These findings place China’s experience within the broader global context of viral hepatitis elimination efforts, where high-income countries have generally achieved substantial progress through prevention strategies, while low- and middle-income countries continue facing significant challenges (37). China’s unique position as the world’s most populous country bearing the heaviest global hepatitis burden makes its progress critical for achieving global elimination targets, with success or failure potentially determining worldwide elimination feasibility. The distinct spatiotemporal patterns observed across different hepatitis types underscore the need for differentiated intervention strategies rather than uniform approaches, reflecting the complex epidemiological transitions occurring as China progresses through different stages of economic development, healthcare system strengthening, and demographic change.
The hepatitis A control achievement, with annual incidence declining from 7.20 to 1.06 representing an 85.3% reduction, stands out among global vaccination program achievements. Quantitative comparisons reveal: (1) Hepatitis A vaccination programs in other developing countries: India achieved 88% reduction in selected states within 10 years of implementation, while Argentina achieved 88.7% reduction within 12 years after introducing the vaccine in 2005. These comparative data confirm that China’s hepatitis A vaccination program indeed represents one of the most successful large-scale vaccination implementations in modern public health history in terms of implementation speed, coverage scale, and effectiveness. This success stemmed from strategic integration of hepatitis A vaccine into the nationally coordinated Expanded Program on Immunization in 2008, achieving vaccination coverage rates exceeding 95% in most provinces within 5 years. The program’s success was facilitated by several key factors including strong political leadership and sustained financial commitment at national and provincial levels, health worker training programs ensuring proper vaccine administration and cold chain maintenance, extensive public education campaigns building community confidence and addressing vaccine hesitancy, innovative service delivery approaches including mobile vaccination teams for remote areas, and robust monitoring and evaluation systems enabling rapid identification and correction of implementation challenges (38).
The joinpoint analysis identified several critical breakpoints that directly corresponded with major health policy implementations in China.

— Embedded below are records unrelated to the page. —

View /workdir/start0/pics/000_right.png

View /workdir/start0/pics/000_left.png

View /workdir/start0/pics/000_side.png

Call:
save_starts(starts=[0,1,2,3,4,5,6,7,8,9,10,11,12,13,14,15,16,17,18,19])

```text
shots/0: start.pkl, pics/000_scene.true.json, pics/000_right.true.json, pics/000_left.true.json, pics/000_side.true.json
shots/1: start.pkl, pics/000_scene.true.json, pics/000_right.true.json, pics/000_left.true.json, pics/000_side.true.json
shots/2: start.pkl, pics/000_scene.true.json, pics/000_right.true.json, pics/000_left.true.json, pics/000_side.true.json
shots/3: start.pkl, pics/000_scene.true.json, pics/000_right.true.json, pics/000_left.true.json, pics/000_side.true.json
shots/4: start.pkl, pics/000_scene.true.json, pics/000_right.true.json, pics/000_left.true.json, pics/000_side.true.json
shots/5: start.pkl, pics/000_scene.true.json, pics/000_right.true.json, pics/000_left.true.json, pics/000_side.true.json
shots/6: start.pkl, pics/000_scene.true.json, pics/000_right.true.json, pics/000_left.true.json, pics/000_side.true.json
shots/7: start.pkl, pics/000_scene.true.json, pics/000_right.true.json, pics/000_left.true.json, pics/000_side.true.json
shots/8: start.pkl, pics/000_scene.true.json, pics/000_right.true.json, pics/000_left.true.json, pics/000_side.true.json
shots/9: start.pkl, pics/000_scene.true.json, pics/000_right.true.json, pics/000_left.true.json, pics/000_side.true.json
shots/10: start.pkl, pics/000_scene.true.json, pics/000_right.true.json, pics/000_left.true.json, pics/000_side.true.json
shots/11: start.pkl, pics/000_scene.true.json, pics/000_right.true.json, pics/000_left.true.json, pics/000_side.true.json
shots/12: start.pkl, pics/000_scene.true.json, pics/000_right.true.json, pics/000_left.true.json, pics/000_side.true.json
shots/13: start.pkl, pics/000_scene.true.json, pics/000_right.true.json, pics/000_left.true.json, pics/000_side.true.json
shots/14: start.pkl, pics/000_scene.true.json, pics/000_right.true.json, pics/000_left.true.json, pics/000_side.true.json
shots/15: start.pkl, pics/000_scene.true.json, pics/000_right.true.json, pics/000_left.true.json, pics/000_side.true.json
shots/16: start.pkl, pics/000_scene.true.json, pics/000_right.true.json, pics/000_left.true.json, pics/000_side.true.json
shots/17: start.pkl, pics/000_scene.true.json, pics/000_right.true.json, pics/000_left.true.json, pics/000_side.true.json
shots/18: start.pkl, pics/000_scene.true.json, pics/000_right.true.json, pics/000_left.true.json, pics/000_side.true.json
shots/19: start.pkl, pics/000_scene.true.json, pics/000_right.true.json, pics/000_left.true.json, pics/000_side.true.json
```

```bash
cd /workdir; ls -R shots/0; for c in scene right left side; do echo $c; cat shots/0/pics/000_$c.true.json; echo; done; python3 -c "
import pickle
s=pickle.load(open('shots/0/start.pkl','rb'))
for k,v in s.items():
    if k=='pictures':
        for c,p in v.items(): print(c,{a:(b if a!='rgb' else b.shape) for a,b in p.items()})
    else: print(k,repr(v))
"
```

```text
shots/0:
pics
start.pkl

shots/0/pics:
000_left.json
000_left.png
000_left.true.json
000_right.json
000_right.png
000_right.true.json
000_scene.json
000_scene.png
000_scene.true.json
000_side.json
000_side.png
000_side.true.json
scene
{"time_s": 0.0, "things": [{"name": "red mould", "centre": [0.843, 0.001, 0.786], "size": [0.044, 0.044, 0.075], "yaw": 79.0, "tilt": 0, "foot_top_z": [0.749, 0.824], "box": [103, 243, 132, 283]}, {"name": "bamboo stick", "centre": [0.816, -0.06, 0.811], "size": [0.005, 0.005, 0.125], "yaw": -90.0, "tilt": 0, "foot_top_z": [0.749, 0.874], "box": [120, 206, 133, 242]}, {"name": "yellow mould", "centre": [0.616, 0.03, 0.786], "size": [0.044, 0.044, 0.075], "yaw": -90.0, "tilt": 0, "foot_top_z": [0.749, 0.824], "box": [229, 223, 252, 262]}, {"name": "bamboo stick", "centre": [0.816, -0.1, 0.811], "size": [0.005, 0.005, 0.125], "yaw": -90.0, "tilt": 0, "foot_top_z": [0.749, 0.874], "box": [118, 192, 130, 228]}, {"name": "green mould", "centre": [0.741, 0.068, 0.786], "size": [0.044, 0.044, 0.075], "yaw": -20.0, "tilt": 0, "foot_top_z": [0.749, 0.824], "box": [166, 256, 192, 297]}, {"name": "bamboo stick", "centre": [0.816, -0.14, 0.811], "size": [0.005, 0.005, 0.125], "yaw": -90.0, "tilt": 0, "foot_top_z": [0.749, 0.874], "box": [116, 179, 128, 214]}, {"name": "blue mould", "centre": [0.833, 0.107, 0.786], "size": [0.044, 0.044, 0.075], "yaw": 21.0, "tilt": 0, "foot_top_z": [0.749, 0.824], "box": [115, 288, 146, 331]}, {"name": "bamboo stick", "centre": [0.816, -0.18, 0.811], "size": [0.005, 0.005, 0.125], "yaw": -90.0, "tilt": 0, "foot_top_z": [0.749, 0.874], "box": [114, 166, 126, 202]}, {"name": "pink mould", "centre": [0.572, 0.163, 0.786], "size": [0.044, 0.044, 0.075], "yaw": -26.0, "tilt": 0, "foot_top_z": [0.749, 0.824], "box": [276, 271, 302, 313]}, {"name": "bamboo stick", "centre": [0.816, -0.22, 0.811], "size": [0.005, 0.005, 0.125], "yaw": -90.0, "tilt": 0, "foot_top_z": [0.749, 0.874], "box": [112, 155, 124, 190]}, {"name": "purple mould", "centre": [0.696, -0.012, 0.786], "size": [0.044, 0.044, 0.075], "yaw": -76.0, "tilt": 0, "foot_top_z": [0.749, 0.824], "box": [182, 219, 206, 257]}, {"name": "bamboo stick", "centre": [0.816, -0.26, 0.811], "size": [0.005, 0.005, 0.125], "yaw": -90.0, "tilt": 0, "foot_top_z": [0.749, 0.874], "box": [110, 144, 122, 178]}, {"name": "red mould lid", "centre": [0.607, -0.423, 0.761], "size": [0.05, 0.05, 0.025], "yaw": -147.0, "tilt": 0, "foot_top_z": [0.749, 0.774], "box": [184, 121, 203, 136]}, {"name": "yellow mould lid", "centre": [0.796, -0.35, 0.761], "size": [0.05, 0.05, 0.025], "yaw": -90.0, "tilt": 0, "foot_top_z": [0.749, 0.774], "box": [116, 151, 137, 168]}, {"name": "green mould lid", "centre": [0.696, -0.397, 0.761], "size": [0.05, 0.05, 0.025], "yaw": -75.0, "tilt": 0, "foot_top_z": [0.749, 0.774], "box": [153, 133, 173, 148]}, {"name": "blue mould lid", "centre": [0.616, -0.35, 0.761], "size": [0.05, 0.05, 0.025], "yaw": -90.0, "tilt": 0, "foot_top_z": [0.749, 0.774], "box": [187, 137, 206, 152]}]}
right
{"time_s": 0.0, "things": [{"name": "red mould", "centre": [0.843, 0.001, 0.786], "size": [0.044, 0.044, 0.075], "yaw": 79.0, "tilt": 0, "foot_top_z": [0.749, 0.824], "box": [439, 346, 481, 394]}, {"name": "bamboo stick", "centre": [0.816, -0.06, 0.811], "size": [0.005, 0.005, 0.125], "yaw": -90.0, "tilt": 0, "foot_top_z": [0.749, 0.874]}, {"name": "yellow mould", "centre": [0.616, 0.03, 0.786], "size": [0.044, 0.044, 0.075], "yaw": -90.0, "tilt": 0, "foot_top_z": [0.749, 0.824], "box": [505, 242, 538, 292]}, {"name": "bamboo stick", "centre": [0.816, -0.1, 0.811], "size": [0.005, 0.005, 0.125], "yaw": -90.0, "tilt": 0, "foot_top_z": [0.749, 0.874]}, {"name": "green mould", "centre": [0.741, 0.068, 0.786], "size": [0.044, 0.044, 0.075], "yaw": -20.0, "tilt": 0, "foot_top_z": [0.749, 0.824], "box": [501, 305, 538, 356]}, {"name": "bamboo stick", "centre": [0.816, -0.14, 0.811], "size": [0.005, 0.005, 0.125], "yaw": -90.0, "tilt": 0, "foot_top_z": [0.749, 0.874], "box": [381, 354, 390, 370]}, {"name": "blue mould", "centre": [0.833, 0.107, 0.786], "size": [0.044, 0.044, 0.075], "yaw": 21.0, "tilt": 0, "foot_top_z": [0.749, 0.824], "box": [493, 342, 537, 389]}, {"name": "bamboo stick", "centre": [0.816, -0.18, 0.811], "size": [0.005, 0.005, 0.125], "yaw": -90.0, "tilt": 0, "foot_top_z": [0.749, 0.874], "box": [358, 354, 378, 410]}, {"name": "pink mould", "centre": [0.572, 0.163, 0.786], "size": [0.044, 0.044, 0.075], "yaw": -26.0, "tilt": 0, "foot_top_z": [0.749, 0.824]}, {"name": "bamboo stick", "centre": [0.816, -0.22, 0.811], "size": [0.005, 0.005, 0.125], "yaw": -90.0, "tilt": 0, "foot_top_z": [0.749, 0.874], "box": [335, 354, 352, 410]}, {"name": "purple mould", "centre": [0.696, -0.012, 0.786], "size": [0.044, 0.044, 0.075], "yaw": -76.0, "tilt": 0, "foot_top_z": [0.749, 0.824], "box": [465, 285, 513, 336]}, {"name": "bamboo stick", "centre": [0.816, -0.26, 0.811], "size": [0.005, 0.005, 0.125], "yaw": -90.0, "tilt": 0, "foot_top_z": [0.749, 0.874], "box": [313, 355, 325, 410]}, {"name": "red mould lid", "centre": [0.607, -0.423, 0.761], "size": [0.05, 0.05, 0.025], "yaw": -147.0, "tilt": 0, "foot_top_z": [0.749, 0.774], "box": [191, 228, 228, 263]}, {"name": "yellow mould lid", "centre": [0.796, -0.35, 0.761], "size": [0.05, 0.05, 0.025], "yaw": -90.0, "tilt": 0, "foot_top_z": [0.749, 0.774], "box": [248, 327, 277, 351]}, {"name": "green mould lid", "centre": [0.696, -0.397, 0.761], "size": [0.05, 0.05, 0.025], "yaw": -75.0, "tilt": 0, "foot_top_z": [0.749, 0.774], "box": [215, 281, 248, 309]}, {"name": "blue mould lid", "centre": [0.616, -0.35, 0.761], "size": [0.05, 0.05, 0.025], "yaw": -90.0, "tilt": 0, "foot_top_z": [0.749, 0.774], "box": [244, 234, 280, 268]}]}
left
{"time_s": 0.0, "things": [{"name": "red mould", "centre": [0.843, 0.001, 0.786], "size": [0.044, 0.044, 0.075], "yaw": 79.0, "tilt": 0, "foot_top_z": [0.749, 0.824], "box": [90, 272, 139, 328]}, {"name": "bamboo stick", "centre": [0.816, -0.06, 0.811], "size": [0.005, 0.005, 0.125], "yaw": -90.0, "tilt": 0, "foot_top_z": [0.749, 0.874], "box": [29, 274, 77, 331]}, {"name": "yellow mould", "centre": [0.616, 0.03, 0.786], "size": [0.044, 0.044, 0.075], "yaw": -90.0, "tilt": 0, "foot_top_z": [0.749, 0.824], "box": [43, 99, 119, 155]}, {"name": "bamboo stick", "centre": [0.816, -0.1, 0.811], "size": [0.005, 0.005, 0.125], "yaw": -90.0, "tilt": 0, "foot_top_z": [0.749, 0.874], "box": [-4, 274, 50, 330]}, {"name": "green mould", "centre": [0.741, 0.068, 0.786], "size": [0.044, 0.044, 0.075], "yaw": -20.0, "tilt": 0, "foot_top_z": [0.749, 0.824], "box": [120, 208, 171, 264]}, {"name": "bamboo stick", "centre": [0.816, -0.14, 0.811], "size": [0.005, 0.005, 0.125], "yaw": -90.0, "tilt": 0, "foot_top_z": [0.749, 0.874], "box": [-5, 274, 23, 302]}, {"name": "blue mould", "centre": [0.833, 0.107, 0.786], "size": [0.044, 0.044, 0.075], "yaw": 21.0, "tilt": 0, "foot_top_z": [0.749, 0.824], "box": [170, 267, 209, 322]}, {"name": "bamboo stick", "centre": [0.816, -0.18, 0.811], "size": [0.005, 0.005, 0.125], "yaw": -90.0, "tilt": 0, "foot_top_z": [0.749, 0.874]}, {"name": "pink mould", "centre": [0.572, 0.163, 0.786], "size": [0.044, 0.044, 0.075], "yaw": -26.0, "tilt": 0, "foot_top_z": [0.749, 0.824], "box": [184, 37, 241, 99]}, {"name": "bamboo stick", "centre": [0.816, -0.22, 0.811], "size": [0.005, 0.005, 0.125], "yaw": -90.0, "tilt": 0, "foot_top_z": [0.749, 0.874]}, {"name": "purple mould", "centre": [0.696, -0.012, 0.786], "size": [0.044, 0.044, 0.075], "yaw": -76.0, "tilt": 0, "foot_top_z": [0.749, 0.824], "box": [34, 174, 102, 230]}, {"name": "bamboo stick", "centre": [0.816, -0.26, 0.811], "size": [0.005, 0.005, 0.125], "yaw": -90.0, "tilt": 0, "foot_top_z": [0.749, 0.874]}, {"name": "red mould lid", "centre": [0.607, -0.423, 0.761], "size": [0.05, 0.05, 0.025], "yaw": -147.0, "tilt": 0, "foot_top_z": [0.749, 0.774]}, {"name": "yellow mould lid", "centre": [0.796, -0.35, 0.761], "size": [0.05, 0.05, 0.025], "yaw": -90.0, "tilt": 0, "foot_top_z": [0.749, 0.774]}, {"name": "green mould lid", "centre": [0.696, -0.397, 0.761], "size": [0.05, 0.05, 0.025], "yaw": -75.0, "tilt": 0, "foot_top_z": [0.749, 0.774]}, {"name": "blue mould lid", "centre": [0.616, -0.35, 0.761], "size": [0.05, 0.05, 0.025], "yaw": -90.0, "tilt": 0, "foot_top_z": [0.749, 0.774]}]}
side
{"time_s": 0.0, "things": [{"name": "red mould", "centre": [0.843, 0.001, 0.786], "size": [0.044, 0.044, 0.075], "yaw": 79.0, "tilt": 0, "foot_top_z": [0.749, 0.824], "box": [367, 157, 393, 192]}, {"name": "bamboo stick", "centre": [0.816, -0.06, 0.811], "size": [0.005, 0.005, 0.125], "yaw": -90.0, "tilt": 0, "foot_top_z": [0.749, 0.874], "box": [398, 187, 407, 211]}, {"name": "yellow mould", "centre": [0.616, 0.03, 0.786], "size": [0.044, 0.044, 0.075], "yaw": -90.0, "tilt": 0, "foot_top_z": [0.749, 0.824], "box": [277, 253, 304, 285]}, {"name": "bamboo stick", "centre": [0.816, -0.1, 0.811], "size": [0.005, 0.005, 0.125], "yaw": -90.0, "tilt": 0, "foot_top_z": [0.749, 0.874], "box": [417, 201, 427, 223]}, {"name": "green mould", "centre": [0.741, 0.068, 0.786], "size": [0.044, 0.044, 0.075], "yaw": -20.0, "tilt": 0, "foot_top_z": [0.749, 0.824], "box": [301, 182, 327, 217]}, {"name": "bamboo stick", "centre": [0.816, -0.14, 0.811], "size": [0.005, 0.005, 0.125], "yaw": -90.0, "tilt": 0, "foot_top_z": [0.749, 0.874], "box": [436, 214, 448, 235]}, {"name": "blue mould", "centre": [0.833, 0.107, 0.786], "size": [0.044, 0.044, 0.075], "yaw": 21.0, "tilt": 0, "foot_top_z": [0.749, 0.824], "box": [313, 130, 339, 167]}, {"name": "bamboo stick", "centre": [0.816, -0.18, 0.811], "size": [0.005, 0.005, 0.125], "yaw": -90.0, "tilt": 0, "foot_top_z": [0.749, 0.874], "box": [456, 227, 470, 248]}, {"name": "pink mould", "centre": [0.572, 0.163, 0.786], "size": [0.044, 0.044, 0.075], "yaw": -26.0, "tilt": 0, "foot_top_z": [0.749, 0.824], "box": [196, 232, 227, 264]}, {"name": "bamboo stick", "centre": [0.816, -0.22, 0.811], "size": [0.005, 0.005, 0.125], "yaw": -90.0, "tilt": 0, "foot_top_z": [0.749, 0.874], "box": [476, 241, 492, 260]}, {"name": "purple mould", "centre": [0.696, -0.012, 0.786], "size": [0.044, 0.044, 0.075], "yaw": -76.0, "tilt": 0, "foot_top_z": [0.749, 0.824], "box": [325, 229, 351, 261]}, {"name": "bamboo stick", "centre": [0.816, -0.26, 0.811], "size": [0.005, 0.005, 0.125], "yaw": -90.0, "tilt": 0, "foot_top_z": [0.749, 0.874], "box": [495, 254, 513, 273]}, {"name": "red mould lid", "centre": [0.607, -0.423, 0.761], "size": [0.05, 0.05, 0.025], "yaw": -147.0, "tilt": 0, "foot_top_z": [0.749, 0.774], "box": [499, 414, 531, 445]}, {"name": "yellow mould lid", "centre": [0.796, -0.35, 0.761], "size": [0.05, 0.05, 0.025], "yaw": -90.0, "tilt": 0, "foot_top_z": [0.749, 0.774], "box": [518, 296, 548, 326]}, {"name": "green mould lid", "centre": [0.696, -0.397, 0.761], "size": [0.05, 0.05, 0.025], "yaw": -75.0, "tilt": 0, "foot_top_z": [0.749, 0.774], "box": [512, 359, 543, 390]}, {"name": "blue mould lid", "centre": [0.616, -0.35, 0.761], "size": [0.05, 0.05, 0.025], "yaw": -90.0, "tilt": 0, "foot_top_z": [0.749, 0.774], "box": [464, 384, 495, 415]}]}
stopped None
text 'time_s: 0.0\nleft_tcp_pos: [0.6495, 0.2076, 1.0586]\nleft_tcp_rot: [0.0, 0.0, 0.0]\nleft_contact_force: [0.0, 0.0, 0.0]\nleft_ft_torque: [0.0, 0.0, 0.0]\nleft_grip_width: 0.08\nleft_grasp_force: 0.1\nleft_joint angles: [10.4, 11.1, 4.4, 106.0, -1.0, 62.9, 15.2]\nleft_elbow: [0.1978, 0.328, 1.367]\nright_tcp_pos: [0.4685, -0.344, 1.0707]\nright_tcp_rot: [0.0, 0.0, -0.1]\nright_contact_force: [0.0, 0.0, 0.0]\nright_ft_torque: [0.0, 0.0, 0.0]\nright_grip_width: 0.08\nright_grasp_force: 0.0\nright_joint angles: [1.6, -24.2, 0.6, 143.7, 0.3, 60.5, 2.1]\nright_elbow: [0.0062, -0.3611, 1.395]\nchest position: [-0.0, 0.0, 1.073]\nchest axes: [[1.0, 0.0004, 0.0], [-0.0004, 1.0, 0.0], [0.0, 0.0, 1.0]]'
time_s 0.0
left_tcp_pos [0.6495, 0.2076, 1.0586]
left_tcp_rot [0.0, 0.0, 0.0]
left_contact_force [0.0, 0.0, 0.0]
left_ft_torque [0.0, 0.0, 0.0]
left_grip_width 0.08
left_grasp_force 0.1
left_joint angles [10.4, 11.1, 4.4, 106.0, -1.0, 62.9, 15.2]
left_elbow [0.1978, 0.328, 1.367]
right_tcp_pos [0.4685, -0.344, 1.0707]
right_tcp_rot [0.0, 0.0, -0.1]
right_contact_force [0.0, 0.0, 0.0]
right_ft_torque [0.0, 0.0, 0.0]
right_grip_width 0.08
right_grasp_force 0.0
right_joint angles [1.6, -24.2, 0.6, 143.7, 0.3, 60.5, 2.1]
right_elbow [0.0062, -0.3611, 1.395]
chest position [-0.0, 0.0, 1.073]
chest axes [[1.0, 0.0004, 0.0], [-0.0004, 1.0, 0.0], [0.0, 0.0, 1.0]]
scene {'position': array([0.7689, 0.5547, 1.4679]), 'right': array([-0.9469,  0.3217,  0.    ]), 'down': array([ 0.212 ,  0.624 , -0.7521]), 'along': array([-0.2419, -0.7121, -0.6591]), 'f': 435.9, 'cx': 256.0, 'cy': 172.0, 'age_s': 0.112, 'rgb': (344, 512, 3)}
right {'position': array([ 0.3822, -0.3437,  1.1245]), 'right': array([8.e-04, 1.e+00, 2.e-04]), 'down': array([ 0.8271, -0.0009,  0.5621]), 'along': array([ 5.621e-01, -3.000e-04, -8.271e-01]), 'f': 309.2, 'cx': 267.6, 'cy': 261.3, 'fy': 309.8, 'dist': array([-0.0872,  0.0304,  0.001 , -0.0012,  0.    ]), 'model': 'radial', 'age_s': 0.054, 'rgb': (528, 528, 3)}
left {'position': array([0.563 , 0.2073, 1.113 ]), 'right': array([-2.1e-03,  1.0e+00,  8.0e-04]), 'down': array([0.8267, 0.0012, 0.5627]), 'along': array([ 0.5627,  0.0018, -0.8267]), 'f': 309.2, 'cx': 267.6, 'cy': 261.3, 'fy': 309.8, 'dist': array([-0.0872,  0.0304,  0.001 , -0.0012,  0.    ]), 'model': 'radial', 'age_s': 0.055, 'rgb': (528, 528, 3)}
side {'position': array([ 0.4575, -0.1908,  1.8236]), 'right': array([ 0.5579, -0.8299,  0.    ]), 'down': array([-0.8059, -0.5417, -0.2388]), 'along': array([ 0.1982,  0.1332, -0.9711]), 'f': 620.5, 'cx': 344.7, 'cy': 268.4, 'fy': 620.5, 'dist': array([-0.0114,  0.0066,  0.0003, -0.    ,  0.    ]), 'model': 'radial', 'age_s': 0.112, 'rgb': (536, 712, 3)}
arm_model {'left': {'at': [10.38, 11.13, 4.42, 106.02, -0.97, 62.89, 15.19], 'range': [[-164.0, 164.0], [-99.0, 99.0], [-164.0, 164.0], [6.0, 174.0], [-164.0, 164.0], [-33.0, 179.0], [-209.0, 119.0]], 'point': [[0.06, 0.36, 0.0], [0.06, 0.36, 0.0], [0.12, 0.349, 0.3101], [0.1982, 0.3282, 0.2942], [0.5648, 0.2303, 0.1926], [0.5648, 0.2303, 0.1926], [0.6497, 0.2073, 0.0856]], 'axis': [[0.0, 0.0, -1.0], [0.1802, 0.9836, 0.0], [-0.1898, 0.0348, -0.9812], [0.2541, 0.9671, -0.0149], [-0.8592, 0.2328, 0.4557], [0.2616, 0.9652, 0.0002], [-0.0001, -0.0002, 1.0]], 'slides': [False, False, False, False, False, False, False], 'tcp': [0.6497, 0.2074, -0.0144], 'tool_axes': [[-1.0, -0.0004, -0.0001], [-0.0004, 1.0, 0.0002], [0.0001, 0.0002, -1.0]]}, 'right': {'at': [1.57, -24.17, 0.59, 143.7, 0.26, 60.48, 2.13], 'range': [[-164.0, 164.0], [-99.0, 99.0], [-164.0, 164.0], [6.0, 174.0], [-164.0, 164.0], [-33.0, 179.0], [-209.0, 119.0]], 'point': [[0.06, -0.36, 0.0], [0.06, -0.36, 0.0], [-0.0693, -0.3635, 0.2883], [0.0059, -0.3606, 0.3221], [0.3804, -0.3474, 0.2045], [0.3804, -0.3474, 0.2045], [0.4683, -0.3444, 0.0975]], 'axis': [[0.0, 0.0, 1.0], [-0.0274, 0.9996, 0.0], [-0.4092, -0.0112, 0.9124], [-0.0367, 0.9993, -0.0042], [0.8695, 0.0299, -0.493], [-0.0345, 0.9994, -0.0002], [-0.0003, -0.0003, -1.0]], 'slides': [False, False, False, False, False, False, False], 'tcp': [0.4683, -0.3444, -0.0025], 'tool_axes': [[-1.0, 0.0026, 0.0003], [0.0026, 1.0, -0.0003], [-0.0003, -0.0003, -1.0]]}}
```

For hepatitis A, the sharp decline beginning in 2008 (APC changed from −3.2% to −18.4%) coincided precisely with the integration of hepatitis A vaccine into the national Expanded Program on Immunization. This free, mandatory vaccination for all children transformed hepatitis A control in China within a single year. The second breakpoint in 2015, when the decline rate slowed to −6.2%, occurred as China reached WHO’s low endemicity threshold (<1.5), indicating the vaccination program had achieved its primary objectives.
Hepatitis B showed a pivotal transition in 2010, shifting from an increasing trend (APC = +8.7% during 2007–2010) to sustained decline (APC = −3.2% after 2010). This breakpoint aligned with three key events: the first cohort vaccinated at birth in 1992 reached 18 years old, the national catch-up vaccination campaign (2009–2011) was launched targeting 15 million children, and new blood safety regulations were implemented following the 2010 Blood Donation Law revision. These combined interventions successfully reversed the hepatitis B epidemic trajectory. The hepatitis C breakpoint in 2012 marked a deceleration in growth rate from 22.0 to 4.8% annually. This change coincided with the introduction of more sensitive HCV antibody tests in hospitals nationwide and the implementation of nucleic acid testing for all blood donations.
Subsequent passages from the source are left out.